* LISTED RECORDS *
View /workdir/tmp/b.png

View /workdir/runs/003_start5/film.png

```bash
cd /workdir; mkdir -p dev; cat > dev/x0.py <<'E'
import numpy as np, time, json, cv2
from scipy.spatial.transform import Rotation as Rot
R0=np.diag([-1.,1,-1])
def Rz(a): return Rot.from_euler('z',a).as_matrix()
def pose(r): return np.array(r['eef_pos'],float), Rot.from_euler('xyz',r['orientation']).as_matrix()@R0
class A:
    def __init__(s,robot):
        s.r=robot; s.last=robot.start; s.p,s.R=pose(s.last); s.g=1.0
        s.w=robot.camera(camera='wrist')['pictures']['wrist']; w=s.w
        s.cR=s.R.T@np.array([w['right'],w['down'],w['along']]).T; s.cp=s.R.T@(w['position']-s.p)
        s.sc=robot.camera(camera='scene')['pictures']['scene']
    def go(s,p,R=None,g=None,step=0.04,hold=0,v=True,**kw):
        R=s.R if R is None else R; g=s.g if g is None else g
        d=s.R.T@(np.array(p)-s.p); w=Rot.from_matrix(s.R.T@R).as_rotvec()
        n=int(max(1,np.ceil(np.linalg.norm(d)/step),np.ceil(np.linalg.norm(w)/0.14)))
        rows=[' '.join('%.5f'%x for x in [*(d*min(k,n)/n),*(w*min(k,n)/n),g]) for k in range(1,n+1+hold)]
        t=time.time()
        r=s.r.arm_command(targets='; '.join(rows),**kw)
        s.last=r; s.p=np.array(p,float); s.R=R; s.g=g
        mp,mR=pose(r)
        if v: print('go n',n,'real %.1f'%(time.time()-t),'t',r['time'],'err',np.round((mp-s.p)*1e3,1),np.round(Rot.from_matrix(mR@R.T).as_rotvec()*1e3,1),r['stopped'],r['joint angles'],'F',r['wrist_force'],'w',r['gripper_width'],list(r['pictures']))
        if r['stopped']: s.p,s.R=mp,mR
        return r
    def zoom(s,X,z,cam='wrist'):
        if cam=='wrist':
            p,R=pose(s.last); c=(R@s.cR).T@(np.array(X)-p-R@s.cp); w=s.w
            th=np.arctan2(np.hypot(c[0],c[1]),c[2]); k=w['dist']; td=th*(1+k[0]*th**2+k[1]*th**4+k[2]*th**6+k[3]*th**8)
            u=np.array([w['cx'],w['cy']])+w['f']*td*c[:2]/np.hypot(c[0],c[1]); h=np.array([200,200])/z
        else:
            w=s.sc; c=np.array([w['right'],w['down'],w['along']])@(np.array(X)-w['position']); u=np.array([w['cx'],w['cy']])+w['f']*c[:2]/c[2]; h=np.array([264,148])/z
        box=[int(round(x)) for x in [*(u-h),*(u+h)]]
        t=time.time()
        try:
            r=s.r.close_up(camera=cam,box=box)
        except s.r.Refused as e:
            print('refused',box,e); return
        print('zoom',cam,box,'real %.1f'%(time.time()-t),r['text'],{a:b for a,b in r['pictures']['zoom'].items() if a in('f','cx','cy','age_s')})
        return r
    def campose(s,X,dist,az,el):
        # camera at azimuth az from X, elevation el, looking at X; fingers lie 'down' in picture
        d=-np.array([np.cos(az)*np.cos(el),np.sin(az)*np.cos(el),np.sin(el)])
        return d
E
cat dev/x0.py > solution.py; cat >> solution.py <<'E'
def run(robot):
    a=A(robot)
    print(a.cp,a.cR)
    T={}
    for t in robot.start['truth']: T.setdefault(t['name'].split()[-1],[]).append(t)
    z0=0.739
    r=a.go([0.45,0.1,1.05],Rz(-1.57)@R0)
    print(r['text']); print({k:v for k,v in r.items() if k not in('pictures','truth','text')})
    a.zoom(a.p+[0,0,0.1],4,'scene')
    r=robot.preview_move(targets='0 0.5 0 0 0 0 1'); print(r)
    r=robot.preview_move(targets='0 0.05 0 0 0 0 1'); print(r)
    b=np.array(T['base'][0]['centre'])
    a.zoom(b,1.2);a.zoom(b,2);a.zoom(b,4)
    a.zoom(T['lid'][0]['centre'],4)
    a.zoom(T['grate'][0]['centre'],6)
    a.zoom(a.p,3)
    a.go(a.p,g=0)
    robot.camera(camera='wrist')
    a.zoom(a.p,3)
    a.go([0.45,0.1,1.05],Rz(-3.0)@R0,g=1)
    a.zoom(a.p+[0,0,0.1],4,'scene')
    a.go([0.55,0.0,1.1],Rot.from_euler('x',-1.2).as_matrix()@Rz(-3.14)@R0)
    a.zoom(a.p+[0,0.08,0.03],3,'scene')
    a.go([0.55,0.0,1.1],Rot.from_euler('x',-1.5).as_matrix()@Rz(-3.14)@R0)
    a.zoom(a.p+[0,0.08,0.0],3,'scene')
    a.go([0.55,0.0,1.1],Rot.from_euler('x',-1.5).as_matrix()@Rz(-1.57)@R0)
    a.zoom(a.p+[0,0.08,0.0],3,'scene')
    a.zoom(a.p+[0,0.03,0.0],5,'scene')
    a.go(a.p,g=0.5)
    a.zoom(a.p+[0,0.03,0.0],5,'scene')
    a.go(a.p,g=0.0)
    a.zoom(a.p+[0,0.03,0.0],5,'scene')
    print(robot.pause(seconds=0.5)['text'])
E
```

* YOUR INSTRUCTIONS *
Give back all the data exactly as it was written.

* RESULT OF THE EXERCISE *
View /workdir/tmp/b.png

View /workdir/runs/003_start5/film.png

```bash
cd /workdir; mkdir -p dev; cat > dev/x0.py <<'E'
import numpy as np, time, json, cv2
from scipy.spatial.transform import Rotation as Rot
R0=np.diag([-1.,1,-1])
def Rz(a): return Rot.from_euler('z',a).as_matrix()
def pose(r): return np.array(r['eef_pos'],float), Rot.from_euler('xyz',r['orientation']).as_matrix()@R0
class A:
    def __init__(s,robot):
        s.r=robot; s.last=robot.start; s.p,s.R=pose(s.last); s.g=1.0
        s.w=robot.camera(camera='wrist')['pictures']['wrist']; w=s.w
        s.cR=s.R.T@np.array([w['right'],w['down'],w['along']]).T; s.cp=s.R.T@(w['position']-s.p)
        s.sc=robot.camera(camera='scene')['pictures']['scene']
    def go(s,p,R=None,g=None,step=0.04,hold=0,v=True,**kw):
        R=s.R if R is None else R; g=s.g if g is None else g
        d=s.R.T@(np.array(p)-s.p); w=Rot.from_matrix(s.R.T@R).as_rotvec()
        n=int(max(1,np.ceil(np.linalg.norm(d)/step),np.ceil(np.linalg.norm(w)/0.14)))
        rows=[' '.join('%.5f'%x for x in [*(d*min(k,n)/n),*(w*min(k,n)/n),g]) for k in range(1,n+1+hold)]
        t=time.time()
        r=s.r.arm_command(targets='; '.join(rows),**kw)
        s.last=r; s.p=np.array(p,float); s.R=R; s.g=g
        mp,mR=pose(r)
        if v: print('go n',n,'real %.1f'%(time.time()-t),'t',r['time'],'err',np.round((mp-s.p)*1e3,1),np.round(Rot.from_matrix(mR@R.T).as_rotvec()*1e3,1),r['stopped'],r['joint angles'],'F',r['wrist_force'],'w',r['gripper_width'],list(r['pictures']))
        if r['stopped']: s.p,s.R=mp,mR
        return r
    def zoom(s,X,z,cam='wrist'):
        if cam=='wrist':
            p,R=pose(s.last); c=(R@s.cR).T@(np.array(X)-p-R@s.cp); w=s.w
            th=np.arctan2(np.hypot(c[0],c[1]),c[2]); k=w['dist']; td=th*(1+k[0]*th**2+k[1]*th**4+k[2]*th**6+k[3]*th**8)
            u=np.array([w['cx'],w['cy']])+w['f']*td*c[:2]/np.hypot(c[0],c[1]); h=np.array([200,200])/z
        else:
            w=s.sc; c=np.array([w['right'],w['down'],w['along']])@(np.array(X)-w['position']); u=np.array([w['cx'],w['cy']])+w['f']*c[:2]/c[2]; h=np.array([264,148])/z
        box=[int(round(x)) for x in [*(u-h),*(u+h)]]
        t=time.time()
        try:
            r=s.r.close_up(camera=cam,box=box)
        except s.r.Refused as e:
            print('refused',box,e); return
        print('zoom',cam,box,'real %.1f'%(time.time()-t),r['text'],{a:b for a,b in r['pictures']['zoom'].items() if a in('f','cx','cy','age_s')})
        return r
    def campose(s,X,dist,az,el):
        # camera at azimuth az from X, elevation el, looking at X; fingers lie 'down' in picture
        d=-np.array([np.cos(az)*np.cos(el),np.sin(az)*np.cos(el),np.sin(el)])
        return d
E
cat dev/x0.py > solution.py; cat >> solution.py <<'E'
def run(robot):
    a=A(robot)
    print(a.cp,a.cR)
    T={}
    for t in robot.start['truth']: T.setdefault(t['name'].split()[-1],[]).append(t)
    z0=0.739
    r=a.go([0.45,0.1,1.05],Rz(-1.57)@R0)
    print(r['text']); print({k:v for k,v in r.items() if k not in('pictures','truth','text')})
    a.zoom(a.p+[0,0,0.1],4,'scene')
    r=robot.preview_move(targets='0 0.5 0 0 0 0 1'); print(r)
    r=robot.preview_move(targets='0 0.05 0 0 0 0 1'); print(r)
    b=np.array(T['base'][0]['centre'])
    a.zoom(b,1.2);a.zoom(b,2);a.zoom(b,4)
    a.zoom(T['lid'][0]['centre'],4)
    a.zoom(T['grate'][0]['centre'],6)
    a.zoom(a.p,3)
    a.go(a.p,g=0)
    robot.camera(camera='wrist')
    a.zoom(a.p,3)
    a.go([0.45,0.1,1.05],Rz(-3.0)@R0,g=1)
    a.zoom(a.p+[0,0,0.1],4,'scene')
    a.go([0.55,0.0,1.1],Rot.from_euler('x',-1.2).as_matrix()@Rz(-3.14)@R0)
    a.zoom(a.p+[0,0.08,0.03],3,'scene')
    a.go([0.55,0.0,1.1],Rot.from_euler('x',-1.5).as_matrix()@Rz(-3.14)@R0)
    a.zoom(a.p+[0,0.08,0.0],3,'scene')
    a.go([0.55,0.0,1.1],Rot.from_euler('x',-1.5).as_matrix()@Rz(-1.57)@R0)
    a.zoom(a.p+[0,0.08,0.0],3,'scene')
    a.zoom(a.p+[0,0.03,0.0],5,'scene')
    a.go(a.p,g=0.5)
    a.zoom(a.p+[0,0.03,0.0],5,'scene')
    a.go(a.p,g=0.0)
    a.zoom(a.p+[0,0.03,0.0],5,'scene')
    print(robot.pause(seconds=0.5)['text'])
E
```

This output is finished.